Masters of the Universe has no business being as good as it is, the surprise of the summer so far, reminiscent of Dungeons & Dragons: Honor Among Thieves for its smart, left-field entertainment value. It embraces its nuttiness (why were children watching this?) and never talks down to it, or its audience. Littler kids may be keen to check out the adventure action but MotU pulls a Pixar and actually services the adults in the room too. Hard as it is to admit, Leto is amusing as a petulant Skeletor, never quite menacing and coming off as more perpetually annoyed than pure evil – though HR Skeletor will never get old.
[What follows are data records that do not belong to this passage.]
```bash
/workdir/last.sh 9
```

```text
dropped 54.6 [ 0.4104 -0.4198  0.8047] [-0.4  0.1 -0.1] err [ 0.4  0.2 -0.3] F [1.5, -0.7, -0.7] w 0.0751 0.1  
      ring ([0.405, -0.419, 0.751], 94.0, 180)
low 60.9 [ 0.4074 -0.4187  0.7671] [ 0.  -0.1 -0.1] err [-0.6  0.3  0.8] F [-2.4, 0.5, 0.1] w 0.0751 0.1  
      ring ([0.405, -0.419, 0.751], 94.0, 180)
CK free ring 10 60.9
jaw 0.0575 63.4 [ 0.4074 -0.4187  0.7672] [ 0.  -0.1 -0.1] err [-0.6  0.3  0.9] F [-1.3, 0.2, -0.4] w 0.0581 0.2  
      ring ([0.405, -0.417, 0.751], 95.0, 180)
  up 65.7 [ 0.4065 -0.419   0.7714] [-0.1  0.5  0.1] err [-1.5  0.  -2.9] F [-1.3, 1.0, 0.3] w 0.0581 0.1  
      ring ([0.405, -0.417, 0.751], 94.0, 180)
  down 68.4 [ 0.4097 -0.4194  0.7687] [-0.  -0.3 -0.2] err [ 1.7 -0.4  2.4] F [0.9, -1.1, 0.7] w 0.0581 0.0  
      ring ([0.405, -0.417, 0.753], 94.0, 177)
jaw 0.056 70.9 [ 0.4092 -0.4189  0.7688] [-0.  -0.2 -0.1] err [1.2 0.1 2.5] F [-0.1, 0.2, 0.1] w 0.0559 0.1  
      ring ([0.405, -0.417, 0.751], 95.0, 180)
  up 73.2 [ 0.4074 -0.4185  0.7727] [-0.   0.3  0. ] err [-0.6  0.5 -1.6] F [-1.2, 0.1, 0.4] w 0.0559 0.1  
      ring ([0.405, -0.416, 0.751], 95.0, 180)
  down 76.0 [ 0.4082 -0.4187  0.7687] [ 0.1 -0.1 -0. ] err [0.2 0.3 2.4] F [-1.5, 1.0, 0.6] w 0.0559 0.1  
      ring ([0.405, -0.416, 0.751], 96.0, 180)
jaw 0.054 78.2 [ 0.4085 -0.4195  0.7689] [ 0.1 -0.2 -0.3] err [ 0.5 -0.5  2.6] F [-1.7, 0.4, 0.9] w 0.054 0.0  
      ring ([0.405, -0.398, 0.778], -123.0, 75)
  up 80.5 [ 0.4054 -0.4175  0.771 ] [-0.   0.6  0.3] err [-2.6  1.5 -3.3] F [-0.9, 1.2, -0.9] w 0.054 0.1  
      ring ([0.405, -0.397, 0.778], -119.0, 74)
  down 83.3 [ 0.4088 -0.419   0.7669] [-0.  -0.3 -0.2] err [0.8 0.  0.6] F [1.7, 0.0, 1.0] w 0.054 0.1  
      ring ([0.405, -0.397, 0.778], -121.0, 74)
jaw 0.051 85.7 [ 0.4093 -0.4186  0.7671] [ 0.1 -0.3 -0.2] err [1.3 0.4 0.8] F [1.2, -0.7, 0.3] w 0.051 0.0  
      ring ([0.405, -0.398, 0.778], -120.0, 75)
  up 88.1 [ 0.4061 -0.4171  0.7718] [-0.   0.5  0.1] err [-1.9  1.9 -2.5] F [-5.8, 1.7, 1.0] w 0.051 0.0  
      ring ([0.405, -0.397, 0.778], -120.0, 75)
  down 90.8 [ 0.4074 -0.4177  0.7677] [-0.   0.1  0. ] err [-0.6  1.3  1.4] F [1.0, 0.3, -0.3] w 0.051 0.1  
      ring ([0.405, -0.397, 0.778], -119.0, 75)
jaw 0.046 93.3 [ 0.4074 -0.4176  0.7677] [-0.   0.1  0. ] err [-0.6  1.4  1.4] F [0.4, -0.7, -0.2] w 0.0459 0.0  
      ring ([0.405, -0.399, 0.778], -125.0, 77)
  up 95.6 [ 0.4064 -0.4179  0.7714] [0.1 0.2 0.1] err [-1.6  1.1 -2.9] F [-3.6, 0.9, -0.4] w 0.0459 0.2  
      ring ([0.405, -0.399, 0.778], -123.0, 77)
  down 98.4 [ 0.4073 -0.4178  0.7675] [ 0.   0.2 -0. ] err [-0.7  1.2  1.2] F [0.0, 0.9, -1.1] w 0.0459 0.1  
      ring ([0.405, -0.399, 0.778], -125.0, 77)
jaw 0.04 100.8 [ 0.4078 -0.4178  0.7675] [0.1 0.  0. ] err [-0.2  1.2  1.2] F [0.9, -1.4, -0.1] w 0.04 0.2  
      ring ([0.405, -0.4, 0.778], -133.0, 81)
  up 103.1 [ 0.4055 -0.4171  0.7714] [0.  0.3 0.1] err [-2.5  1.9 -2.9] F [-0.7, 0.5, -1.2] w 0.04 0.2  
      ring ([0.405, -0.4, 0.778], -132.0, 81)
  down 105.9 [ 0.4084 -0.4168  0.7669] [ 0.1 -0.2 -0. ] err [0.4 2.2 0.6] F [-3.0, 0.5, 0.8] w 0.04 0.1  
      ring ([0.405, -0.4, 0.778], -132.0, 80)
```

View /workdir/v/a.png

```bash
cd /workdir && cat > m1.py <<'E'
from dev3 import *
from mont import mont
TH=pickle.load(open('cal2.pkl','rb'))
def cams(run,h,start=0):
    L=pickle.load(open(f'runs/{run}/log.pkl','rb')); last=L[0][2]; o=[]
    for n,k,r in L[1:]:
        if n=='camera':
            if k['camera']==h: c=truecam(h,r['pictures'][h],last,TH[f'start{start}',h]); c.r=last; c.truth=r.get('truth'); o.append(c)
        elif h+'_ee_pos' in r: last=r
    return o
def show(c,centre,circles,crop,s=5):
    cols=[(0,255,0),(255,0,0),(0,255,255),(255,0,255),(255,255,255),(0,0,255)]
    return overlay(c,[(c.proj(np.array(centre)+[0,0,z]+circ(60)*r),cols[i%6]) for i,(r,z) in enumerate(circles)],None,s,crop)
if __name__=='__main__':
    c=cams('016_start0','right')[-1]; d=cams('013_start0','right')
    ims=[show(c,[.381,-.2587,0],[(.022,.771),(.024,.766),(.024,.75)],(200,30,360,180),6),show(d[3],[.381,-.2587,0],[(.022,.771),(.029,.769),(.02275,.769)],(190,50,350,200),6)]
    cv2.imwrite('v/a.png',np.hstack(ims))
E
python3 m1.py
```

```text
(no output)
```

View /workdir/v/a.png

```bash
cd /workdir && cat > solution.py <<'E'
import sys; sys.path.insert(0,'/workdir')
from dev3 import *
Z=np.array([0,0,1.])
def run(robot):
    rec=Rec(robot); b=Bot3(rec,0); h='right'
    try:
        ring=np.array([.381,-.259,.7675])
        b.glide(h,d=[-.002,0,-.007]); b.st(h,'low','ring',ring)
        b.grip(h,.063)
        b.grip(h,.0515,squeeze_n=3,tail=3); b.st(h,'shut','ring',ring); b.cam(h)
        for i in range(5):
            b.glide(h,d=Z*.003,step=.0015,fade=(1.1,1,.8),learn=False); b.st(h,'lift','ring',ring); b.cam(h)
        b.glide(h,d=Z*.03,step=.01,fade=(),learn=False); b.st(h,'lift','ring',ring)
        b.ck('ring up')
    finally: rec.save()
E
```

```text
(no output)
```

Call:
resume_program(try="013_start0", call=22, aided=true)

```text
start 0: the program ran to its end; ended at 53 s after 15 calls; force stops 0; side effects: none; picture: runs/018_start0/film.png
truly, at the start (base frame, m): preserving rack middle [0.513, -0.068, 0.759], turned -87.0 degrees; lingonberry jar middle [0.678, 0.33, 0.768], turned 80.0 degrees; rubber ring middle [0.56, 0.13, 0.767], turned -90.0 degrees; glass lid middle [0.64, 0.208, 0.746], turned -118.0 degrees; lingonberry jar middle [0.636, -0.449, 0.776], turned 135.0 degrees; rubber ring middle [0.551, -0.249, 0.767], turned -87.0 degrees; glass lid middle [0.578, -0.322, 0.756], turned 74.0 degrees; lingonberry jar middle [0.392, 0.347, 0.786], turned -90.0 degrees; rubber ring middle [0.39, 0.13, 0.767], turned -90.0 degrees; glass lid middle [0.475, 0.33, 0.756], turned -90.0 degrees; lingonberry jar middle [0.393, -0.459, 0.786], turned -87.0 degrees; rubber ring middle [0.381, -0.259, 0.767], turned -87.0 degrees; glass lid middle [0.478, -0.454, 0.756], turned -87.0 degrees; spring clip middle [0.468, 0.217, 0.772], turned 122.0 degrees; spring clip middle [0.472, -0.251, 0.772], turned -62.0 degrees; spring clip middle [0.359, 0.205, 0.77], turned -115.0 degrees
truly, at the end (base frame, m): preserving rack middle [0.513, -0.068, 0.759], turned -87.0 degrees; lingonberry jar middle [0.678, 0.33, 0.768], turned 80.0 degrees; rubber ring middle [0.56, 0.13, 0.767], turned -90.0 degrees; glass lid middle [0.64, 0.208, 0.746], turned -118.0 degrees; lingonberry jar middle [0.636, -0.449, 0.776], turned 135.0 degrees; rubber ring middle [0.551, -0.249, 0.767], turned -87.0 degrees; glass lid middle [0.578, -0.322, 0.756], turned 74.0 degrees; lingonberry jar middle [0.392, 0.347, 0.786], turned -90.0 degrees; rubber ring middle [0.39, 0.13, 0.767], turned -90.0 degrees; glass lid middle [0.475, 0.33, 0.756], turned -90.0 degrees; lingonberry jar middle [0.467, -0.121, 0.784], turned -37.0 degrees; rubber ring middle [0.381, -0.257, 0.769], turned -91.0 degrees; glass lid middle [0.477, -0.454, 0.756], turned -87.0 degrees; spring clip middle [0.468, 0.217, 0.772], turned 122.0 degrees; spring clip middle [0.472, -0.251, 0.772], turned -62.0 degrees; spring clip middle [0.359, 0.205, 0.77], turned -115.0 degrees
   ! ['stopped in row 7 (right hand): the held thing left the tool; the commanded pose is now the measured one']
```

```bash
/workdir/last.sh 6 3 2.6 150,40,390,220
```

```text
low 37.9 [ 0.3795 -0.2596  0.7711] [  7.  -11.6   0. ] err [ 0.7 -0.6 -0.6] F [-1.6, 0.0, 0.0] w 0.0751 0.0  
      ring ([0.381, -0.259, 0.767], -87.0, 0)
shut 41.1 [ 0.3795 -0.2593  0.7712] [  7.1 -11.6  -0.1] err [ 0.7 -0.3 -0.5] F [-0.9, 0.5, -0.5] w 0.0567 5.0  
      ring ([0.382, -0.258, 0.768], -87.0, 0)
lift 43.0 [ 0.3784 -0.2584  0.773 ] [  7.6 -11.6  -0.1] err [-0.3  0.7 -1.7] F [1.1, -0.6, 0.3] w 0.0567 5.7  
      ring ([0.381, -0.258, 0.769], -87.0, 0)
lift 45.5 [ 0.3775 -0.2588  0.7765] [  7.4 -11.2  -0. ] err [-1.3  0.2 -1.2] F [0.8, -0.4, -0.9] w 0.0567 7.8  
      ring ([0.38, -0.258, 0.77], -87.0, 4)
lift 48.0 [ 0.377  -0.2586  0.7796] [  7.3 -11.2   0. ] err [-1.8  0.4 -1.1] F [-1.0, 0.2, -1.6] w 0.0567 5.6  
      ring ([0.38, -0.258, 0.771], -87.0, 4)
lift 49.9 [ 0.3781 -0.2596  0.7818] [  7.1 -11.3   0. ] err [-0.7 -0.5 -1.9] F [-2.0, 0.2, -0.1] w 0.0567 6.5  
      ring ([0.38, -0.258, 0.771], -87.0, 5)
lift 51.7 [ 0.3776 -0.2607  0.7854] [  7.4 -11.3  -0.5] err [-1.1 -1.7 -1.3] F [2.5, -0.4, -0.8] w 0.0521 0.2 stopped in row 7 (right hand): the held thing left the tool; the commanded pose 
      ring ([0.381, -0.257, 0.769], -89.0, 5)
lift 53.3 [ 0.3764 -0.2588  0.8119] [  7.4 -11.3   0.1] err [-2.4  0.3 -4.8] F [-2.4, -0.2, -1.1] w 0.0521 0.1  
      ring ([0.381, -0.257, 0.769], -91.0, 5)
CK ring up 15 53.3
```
Eternia’s warriors, ahem, Fisto (Jóhannes Haukur Jóhannesson), Ram-Man (Jon Xue Zhang) and Roboto (voiced by Kristen Wiig) are the source of some of the film’s skankiest comedy, obvious but funny anyway, and even when they’re not off-colour the jokes can lean more grown-up: Sasheer Zamata as Adam’s Earth boss is pitch perfect in her awkward office-speak, Teela running diagnostics on her ship is all our reaction to the bullshit answers we get with “run diagnostic” on our tech, and the heroes emerging from a smoky/dusty hallway ahead of kicking ass? Priceless. There are plenty of Easter eggs for long-term fans, it wouldn’t be a true IP film if there weren’t, but they’re woven into the fabric of the larger picture so newcomers won’t feel short-changed. However, Queen’s “Princes of the Universe” in the wake of a Highlander joke? Bravo, Mr Knight. Bravo.
Mattel clearly has high hopes for MotU; god knows they sunk enough cash into it, and the credit stingers suggest they’re banking on He-Man’s legacy to justify the investment and planning. For many it may strike a confused tone that can’t dance on the line between silly and serious, and yeah, it lacks the originality of Backrooms, and it runs the risk of getting lost in the Mortal Kombat II/Street Fighter (thankfully, October) shuffle (how many ways are we going to reference “What’s Going On?” this summer?). Above all it’s unlikely to post Barbie numbers no matter how legion Galitzine’s Red, White and Royal Blue fans are, but it was fun. And I’ll admit it. I’m down for a She-Ra: Princess of Power sequel if there’s more oiled up He-Man.